ハブ&スポークシステムで強化される米国物流 その発明がもたらしたものとは
悔しさが生んだFedEx
自信満々の論文だったが、担当教授の評価は「C」と低いものだった。「何くそ」と奮起したスミスは、71年にウォルマートの本部があるアーカンソー州のリトルロックで運送業を起こす。ハブ&スポークシステムを駆使することで、荷物の翌朝配達を実現した。
故小倉昌男さんの著書『経営学』(日経BP社)では、ヤマト運輸の宅急便サービスもハブ&スポークシステムが土台になっていることが明かされている。
スミスの発明はノーベル賞ものの価値があった。けれども、本人以外は理解できなかったのである。

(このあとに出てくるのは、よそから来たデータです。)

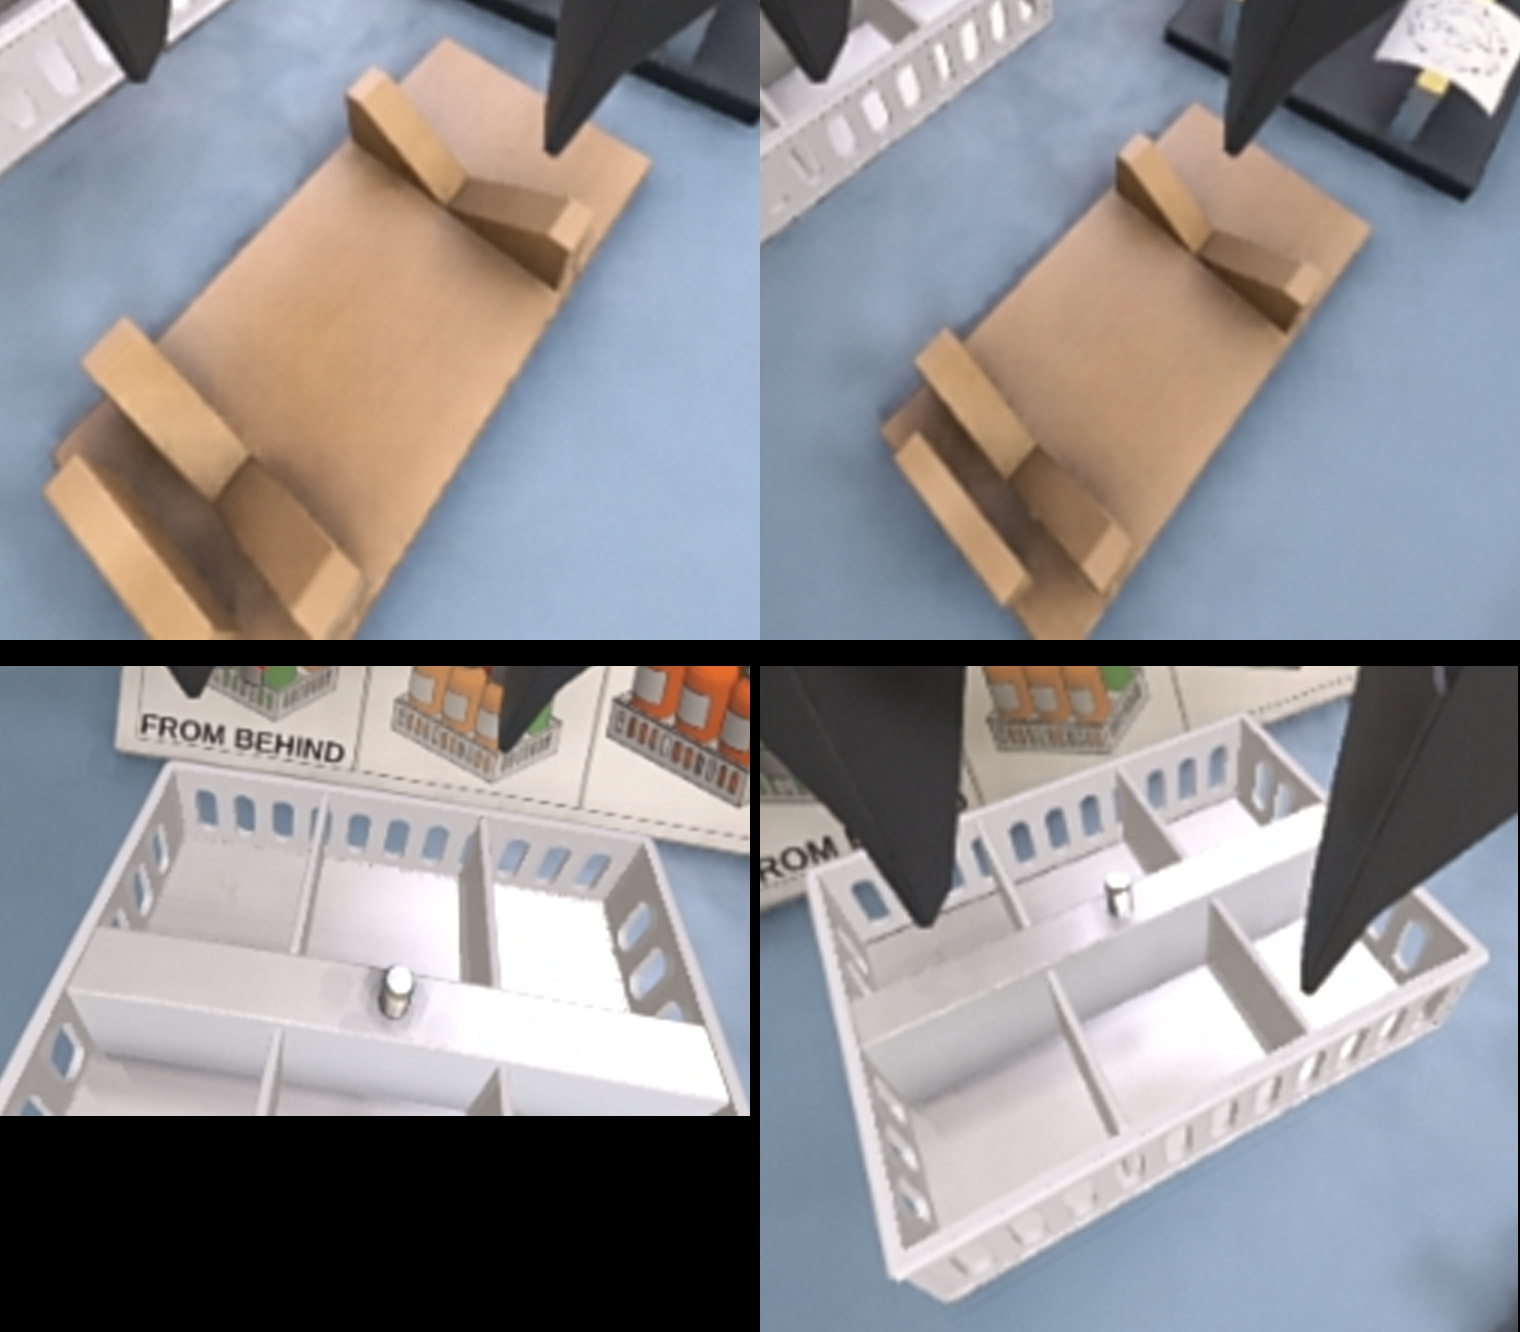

さて、スミスが起こした企業はその後どうなったのだろうか?運送会社の名前は、フェデラル・エクスプレス社(フェデックス/FedEx)。世界最大の航空貨物郵送企業であり、220の国と地域を結び、航空機679機と18万台の貨物車を所有、チームメンバー数50万人超、1営業日当たり1700万個以上の貨物を扱うまでに成長を遂げた。
そして、起業意欲の火付け役となったスミスの論文は、テネシー州メンフィスに移った本社に「悔しさのバネ」の象徴として飾られている。